O médico teria ficado preocupado com a gravidade do diagnóstico e incisivo na prescrição: “O Sr. está muito velho, tem que parar imediatamente com as extravagâncias” – teria dito. “Pas de tabac, pas d'alcool, pas de femmes – nada de tabaco, nada de álcool, nada de mulheres”. Reza a lenda em família que Carlos Guilherme teria ficado arrasado por uns três ou quatro dias. Então tomou a grande decisão de sua vida: morrer em grande estilo. Passou no Quartier Latin e contratou duas coristas para voltar com ele na cabine do navio, duas, bebendo champagne e fumando charutos. E assim prosseguiu até o final da vida. Todos os dias, Carlos degustava vinho do Porto após o almoço e, antes do jantar, fumava um charuto e tomava um destilado. Ou um cálice do conhaque português Macieira; ou duas doses do puro malte Compass; ou, ainda, uma boa talagada da cachaça artesanal, com sua fórmula, que mandava vir do alambique da família em Aracati. Graças à paixão pelos bons destilados, Carlos teve uma filha aos 91 anos.
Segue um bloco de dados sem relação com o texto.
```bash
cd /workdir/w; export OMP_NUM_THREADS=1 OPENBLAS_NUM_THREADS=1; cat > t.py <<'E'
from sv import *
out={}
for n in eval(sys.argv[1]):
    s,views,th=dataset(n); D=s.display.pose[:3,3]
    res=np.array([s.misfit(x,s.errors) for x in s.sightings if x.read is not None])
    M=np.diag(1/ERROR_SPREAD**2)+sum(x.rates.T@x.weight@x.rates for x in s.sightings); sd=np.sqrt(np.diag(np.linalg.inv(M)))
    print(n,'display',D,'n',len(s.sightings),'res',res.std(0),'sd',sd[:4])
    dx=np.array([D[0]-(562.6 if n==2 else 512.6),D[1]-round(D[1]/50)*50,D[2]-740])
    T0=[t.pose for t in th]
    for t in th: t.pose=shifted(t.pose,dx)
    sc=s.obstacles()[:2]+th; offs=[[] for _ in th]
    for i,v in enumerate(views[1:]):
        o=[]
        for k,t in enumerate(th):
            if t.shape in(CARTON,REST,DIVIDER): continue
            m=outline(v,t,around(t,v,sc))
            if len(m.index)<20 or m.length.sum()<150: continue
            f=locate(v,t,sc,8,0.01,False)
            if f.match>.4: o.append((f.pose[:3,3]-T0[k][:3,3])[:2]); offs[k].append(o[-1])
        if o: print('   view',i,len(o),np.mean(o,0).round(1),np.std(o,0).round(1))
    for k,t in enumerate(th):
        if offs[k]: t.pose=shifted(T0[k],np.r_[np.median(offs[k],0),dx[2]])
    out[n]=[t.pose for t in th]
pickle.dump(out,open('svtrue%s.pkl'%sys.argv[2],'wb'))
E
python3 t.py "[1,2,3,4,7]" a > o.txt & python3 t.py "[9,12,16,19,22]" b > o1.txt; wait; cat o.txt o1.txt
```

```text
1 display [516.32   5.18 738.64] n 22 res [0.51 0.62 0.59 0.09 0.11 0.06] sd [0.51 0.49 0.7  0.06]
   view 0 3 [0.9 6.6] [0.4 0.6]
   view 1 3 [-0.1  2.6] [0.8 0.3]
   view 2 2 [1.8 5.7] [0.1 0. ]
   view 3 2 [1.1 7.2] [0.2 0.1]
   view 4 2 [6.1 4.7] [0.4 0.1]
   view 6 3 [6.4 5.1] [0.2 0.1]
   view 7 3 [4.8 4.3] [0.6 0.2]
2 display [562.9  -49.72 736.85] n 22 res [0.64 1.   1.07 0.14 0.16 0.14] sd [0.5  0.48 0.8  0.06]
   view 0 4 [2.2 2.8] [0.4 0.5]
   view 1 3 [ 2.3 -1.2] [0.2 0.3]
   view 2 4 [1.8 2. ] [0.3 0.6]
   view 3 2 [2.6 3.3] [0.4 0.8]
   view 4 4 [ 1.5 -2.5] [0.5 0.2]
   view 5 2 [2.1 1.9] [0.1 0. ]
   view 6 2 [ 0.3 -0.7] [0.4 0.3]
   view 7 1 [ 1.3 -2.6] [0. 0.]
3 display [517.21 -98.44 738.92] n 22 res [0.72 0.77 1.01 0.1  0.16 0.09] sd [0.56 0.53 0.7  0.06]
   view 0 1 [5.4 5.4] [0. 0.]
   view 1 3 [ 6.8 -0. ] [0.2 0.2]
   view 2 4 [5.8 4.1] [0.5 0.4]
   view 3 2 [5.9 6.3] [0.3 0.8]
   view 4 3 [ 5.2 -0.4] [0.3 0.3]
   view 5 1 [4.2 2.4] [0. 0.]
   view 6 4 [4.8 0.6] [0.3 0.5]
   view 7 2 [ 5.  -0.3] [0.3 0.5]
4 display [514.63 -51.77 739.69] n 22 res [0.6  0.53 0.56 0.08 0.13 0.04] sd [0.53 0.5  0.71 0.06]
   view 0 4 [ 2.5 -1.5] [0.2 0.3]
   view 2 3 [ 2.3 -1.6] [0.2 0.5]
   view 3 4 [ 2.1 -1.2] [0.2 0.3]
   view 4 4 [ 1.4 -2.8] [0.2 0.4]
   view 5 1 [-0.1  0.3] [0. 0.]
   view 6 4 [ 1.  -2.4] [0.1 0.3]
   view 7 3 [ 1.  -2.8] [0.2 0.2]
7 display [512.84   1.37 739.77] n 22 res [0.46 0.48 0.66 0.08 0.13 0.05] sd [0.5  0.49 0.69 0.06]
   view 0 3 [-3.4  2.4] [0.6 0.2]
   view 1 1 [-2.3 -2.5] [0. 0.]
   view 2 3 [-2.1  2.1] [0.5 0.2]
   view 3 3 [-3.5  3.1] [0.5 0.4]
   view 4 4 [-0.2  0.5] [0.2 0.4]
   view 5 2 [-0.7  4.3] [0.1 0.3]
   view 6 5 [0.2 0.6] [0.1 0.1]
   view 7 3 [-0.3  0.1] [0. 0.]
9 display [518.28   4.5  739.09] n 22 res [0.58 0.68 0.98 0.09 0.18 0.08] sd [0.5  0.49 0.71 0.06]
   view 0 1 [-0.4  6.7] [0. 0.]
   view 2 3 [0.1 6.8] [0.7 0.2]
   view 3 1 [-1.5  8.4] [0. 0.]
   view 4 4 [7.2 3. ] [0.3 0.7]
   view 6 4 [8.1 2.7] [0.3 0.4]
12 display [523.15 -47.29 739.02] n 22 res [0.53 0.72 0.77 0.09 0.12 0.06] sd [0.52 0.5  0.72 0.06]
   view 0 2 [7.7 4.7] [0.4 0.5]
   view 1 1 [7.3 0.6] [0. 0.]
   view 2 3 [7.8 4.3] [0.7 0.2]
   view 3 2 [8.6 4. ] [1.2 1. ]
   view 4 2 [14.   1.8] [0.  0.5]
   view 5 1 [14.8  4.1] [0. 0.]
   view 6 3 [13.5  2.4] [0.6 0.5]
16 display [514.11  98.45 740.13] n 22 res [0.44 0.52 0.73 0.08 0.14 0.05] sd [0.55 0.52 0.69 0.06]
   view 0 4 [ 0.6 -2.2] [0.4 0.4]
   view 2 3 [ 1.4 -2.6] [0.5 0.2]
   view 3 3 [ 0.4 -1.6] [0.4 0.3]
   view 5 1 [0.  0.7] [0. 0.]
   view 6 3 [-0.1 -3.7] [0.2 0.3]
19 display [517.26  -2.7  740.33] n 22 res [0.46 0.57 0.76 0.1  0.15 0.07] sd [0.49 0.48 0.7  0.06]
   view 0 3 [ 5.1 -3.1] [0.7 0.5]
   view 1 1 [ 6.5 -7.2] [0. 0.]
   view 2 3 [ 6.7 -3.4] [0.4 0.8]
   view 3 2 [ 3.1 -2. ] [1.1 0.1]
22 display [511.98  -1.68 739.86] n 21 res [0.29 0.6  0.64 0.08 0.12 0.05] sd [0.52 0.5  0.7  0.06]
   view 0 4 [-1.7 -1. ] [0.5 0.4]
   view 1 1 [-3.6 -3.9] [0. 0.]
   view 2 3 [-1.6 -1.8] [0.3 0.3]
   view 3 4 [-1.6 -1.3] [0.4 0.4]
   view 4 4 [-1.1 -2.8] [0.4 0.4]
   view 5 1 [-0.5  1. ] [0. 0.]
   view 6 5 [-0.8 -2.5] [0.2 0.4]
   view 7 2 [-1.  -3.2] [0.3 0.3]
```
Foi uma grande alegria. Aos 96, sua amante da ocasião ficou grávida; ele quis reconhecer a criança, mas a mãe informou que o pai era de outro. Ficou furioso. Faleceu com 103 anos, alegre e lúcido, distribuindo balas coloridas para as crianças, flertando com mulheres, fumando charutos e, sobretudo, saboreando bons destilados. Seus filhos e netos, a começar por meu avô Carlos Studart Filho, nenhum deles tomava uísque ou cachaça com regularidade. A preferência geral na família sempre foi o Porto. Coube a mim, Carlos Hugo, resgatar a tradição pelos destilados a partir de um forte desejo imanente pela alquimia, a ideia de transformar a cachaça bruta em ouro com sabor e odor. E que os espíritos do normando Vlfus, do escocês William Thomas e do extravagante cearense Carlos Guilherme estejam sempre a me inspirar.